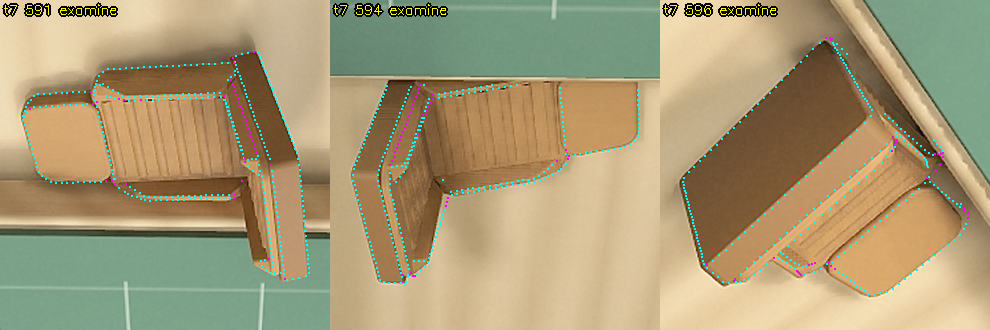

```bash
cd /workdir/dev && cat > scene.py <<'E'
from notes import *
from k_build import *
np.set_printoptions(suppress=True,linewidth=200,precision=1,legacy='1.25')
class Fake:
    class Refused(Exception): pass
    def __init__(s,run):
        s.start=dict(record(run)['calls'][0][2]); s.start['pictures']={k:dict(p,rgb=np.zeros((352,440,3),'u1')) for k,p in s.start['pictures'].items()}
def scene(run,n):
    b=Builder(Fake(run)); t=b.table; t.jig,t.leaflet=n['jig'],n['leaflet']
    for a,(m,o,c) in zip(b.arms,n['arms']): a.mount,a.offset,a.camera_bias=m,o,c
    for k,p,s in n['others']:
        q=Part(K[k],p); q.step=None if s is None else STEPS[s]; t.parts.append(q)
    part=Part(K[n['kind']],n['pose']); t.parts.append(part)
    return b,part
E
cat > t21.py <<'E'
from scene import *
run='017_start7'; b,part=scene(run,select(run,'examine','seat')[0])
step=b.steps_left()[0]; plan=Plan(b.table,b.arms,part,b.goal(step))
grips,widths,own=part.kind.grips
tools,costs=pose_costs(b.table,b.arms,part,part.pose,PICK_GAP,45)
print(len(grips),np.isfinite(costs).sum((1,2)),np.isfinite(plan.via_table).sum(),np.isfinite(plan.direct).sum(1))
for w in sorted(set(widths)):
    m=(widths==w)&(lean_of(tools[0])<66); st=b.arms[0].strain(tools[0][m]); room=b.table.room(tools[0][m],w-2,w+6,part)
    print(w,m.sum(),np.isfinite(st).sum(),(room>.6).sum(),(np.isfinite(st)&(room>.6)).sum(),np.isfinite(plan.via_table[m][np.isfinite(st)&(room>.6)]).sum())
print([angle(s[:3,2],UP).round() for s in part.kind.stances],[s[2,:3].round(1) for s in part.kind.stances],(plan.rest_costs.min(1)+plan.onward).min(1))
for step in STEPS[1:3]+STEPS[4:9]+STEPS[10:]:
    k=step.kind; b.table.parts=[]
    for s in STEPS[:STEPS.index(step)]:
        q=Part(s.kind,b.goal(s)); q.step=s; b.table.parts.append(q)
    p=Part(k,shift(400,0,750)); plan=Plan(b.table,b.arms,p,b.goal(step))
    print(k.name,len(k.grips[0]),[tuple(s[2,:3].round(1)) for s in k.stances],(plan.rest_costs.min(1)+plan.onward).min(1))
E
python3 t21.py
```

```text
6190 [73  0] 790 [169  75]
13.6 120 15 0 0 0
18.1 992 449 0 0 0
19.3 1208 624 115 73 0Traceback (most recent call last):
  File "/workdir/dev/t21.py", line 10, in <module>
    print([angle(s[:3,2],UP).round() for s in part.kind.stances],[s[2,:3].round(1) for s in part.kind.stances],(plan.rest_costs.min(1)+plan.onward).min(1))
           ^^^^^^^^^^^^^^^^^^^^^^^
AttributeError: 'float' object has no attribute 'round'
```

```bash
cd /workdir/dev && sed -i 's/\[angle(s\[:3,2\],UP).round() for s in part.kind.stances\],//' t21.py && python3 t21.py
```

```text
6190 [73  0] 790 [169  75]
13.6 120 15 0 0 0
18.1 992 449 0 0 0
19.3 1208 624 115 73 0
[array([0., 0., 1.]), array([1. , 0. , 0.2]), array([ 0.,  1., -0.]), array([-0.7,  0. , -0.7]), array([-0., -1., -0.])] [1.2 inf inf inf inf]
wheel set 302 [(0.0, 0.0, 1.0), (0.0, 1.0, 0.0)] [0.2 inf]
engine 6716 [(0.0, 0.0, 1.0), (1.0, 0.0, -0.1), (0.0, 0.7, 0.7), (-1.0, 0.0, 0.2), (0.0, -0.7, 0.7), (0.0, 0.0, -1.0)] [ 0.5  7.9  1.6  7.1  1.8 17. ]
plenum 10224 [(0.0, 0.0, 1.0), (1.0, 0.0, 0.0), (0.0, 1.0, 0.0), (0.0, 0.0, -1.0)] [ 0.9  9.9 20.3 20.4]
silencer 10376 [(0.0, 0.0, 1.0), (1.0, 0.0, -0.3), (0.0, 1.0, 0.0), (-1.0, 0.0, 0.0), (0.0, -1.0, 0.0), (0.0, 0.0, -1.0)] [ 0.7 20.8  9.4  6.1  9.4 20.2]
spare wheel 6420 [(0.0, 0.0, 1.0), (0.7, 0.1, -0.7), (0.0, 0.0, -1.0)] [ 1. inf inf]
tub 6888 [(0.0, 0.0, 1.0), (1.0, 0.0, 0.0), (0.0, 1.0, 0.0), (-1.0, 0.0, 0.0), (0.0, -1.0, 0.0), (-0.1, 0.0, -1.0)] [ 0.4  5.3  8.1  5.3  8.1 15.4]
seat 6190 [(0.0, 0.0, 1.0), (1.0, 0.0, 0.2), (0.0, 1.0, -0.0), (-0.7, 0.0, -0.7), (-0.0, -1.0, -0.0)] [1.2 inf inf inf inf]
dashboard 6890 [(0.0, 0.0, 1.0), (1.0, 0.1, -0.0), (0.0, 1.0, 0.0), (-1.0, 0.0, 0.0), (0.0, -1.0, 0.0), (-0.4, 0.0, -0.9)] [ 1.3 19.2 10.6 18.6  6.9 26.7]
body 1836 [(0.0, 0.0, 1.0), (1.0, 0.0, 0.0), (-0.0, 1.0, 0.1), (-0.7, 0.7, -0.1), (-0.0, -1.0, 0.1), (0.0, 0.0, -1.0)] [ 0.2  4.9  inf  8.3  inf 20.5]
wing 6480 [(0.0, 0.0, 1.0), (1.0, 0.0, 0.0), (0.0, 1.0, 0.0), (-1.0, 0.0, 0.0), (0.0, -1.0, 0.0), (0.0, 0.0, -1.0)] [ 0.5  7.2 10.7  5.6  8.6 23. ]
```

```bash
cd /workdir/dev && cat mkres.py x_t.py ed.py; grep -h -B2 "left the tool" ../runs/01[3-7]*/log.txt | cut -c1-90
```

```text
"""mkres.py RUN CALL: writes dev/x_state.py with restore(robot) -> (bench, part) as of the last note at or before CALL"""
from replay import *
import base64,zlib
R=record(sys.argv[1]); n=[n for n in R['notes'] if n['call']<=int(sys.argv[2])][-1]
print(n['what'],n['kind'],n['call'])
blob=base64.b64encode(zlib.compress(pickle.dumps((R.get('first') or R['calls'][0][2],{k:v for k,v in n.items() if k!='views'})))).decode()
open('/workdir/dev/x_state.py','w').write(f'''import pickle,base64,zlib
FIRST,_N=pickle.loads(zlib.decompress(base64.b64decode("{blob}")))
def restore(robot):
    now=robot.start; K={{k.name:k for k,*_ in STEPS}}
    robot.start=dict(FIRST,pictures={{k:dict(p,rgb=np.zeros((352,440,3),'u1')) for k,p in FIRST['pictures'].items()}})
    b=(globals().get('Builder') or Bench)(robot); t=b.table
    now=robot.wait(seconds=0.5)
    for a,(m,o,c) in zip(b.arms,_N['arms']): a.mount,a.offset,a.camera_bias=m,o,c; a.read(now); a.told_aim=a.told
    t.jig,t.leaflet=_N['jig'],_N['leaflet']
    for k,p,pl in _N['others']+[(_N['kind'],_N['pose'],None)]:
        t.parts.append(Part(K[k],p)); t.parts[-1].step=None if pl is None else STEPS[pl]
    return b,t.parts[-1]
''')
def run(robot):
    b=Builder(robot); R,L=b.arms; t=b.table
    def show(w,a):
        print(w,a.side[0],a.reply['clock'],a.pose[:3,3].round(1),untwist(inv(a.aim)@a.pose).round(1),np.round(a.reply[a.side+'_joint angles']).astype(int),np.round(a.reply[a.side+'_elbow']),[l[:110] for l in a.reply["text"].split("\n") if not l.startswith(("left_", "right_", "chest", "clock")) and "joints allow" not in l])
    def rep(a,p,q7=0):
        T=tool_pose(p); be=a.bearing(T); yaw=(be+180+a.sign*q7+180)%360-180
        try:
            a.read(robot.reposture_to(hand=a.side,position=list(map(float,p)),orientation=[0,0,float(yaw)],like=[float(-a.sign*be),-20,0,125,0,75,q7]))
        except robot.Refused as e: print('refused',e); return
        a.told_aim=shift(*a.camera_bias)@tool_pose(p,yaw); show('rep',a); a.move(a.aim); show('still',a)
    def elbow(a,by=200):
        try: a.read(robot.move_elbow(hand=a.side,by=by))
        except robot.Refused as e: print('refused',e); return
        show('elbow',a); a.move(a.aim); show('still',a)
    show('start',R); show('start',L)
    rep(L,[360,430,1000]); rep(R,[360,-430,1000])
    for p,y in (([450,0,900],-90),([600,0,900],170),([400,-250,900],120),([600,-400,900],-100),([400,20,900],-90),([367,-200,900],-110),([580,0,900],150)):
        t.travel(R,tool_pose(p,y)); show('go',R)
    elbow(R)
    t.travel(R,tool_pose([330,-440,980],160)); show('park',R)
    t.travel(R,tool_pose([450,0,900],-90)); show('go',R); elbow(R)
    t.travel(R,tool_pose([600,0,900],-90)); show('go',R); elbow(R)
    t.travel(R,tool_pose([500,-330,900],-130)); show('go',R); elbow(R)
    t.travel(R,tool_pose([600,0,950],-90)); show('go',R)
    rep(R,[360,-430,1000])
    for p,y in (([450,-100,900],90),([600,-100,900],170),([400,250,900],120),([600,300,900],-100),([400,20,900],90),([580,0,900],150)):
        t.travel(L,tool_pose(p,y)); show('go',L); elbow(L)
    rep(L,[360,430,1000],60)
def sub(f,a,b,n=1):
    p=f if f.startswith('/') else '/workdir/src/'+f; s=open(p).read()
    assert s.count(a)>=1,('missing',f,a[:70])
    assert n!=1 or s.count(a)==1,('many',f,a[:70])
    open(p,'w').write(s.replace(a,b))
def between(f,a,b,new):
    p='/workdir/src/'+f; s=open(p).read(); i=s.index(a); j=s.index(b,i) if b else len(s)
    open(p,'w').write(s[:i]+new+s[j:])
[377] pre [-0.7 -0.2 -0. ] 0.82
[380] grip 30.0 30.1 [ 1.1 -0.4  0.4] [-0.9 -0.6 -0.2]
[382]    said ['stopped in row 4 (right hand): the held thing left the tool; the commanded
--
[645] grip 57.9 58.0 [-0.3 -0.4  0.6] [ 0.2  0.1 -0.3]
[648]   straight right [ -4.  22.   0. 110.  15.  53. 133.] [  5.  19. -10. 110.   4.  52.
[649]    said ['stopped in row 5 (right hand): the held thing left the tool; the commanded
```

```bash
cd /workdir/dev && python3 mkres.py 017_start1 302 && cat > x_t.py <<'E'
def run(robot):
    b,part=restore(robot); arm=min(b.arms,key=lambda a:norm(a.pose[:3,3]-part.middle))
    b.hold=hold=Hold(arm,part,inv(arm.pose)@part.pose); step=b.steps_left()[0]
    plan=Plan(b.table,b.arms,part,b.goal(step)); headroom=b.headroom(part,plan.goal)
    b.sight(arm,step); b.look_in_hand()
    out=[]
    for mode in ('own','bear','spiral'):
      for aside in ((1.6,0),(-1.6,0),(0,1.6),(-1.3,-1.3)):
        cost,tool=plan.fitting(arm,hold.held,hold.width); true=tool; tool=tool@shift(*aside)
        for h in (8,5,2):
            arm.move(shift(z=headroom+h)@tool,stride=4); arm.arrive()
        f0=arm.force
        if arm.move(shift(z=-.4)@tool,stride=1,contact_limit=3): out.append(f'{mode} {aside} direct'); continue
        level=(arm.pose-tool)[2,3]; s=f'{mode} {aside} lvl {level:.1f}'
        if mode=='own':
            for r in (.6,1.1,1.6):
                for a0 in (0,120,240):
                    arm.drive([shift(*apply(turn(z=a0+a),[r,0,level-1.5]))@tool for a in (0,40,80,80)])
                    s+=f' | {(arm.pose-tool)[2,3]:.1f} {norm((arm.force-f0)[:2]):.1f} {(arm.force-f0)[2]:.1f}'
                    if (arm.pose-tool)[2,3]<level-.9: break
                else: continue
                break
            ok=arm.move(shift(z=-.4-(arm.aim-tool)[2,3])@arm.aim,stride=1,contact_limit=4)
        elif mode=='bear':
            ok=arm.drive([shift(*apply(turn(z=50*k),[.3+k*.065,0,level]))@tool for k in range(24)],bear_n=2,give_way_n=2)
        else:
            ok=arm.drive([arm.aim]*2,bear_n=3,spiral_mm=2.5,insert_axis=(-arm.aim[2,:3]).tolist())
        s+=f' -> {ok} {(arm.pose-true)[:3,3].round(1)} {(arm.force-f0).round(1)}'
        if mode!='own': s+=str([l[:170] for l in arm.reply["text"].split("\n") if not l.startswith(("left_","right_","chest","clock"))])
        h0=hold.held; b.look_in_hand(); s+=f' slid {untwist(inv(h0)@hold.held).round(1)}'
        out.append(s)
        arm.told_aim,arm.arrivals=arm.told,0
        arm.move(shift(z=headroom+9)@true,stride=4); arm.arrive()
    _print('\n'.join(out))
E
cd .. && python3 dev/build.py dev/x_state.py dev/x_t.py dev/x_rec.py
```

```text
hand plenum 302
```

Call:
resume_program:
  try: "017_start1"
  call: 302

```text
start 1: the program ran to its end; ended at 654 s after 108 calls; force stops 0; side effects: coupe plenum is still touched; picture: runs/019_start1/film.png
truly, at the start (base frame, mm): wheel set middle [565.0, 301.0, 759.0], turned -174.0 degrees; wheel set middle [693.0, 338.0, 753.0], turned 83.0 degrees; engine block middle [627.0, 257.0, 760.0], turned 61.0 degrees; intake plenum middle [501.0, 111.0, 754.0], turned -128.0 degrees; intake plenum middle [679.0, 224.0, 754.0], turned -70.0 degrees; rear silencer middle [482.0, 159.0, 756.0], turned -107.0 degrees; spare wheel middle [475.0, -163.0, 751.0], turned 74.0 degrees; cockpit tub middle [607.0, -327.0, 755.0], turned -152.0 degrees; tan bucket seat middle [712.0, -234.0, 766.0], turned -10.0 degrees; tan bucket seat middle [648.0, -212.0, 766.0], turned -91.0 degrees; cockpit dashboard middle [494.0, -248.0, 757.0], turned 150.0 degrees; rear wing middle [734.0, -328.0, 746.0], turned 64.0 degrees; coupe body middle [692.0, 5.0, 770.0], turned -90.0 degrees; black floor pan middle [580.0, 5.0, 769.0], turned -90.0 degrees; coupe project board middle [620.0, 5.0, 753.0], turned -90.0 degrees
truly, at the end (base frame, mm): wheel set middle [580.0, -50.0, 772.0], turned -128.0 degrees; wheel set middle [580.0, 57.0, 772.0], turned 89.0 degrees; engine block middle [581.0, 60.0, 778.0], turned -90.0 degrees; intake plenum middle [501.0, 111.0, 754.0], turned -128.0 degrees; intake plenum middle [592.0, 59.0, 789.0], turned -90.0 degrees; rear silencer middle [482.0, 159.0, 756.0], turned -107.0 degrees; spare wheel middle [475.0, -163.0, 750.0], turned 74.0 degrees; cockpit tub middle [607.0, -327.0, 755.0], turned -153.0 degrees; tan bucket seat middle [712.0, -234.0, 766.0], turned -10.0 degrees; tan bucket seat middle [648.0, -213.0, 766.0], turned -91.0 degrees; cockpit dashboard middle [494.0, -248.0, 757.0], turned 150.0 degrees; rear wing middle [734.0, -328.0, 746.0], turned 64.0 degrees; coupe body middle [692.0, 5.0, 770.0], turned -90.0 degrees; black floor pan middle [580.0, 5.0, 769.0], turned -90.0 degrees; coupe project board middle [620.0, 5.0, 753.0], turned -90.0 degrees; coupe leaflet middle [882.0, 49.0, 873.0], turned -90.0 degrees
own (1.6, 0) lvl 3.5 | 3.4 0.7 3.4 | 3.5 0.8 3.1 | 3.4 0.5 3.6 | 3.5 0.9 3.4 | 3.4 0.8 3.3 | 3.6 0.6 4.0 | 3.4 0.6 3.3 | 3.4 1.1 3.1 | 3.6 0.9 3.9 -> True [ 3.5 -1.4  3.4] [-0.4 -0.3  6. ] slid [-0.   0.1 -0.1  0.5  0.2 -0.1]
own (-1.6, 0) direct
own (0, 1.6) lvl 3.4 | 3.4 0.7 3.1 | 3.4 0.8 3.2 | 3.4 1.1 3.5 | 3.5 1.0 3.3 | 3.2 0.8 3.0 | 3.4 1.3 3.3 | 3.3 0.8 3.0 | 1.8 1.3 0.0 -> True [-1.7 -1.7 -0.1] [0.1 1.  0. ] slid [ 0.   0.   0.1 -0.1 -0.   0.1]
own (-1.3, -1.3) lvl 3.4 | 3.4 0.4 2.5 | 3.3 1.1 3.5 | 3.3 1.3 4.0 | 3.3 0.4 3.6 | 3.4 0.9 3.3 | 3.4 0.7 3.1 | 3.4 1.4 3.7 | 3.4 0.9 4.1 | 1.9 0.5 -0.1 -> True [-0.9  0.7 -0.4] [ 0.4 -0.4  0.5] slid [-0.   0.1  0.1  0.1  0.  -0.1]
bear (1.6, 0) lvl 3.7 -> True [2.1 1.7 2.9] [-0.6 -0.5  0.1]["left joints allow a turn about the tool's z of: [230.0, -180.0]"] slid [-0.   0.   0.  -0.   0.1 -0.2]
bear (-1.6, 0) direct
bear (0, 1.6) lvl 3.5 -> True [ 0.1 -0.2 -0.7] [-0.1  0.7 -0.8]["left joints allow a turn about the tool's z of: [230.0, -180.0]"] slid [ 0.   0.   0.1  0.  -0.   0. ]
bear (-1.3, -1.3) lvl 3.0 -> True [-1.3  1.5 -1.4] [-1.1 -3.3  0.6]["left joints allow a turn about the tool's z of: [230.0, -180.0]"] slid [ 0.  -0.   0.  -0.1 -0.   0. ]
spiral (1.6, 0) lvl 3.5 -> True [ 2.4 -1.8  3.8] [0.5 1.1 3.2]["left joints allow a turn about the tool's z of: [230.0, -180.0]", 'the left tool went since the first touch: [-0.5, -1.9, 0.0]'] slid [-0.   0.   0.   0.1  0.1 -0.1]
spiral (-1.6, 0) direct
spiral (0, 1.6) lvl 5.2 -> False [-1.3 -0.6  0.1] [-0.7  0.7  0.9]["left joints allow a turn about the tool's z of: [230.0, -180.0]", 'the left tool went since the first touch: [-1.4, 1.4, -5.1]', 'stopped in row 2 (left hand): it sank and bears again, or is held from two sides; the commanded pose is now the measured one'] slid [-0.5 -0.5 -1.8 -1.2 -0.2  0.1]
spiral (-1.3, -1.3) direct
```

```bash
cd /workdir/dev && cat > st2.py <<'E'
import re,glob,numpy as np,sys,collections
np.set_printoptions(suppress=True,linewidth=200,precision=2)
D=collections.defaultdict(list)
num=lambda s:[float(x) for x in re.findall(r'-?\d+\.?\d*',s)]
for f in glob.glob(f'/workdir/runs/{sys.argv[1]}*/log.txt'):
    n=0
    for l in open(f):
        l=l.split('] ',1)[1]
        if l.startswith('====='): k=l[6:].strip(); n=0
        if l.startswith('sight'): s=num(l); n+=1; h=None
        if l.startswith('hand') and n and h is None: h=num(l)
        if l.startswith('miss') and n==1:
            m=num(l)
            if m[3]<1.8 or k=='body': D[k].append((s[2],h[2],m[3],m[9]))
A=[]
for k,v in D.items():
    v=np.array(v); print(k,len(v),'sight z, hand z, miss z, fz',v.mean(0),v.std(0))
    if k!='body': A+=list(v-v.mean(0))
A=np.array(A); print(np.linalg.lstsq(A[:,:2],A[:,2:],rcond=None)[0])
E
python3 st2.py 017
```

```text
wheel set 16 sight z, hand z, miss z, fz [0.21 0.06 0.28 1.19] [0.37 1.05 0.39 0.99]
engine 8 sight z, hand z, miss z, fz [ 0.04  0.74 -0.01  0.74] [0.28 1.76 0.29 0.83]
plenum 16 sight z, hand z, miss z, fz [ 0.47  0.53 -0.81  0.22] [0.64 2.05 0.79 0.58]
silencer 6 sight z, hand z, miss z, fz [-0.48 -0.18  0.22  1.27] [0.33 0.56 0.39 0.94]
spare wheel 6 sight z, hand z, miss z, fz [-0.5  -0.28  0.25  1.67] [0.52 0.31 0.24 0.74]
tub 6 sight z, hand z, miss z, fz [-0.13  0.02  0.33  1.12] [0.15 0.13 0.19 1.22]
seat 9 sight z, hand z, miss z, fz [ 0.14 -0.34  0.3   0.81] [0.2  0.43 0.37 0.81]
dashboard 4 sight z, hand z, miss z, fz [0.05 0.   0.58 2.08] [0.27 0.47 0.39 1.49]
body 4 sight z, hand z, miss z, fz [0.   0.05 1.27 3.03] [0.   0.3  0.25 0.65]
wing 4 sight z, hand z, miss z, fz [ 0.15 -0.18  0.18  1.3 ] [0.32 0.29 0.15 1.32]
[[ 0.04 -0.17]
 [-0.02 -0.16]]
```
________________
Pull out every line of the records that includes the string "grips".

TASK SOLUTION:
grips,widths,own=part.kind.grips
print(len(grips),np.isfinite(costs).sum((1,2)),np.isfinite(plan.via_table).sum(),np.isfinite(plan.direct).sum(1))
    print(k.name,len(k.grips[0]),[tuple(s[2,:3].round(1)) for s in k.stances],(plan.rest_costs.min(1)+plan.onward).min(1))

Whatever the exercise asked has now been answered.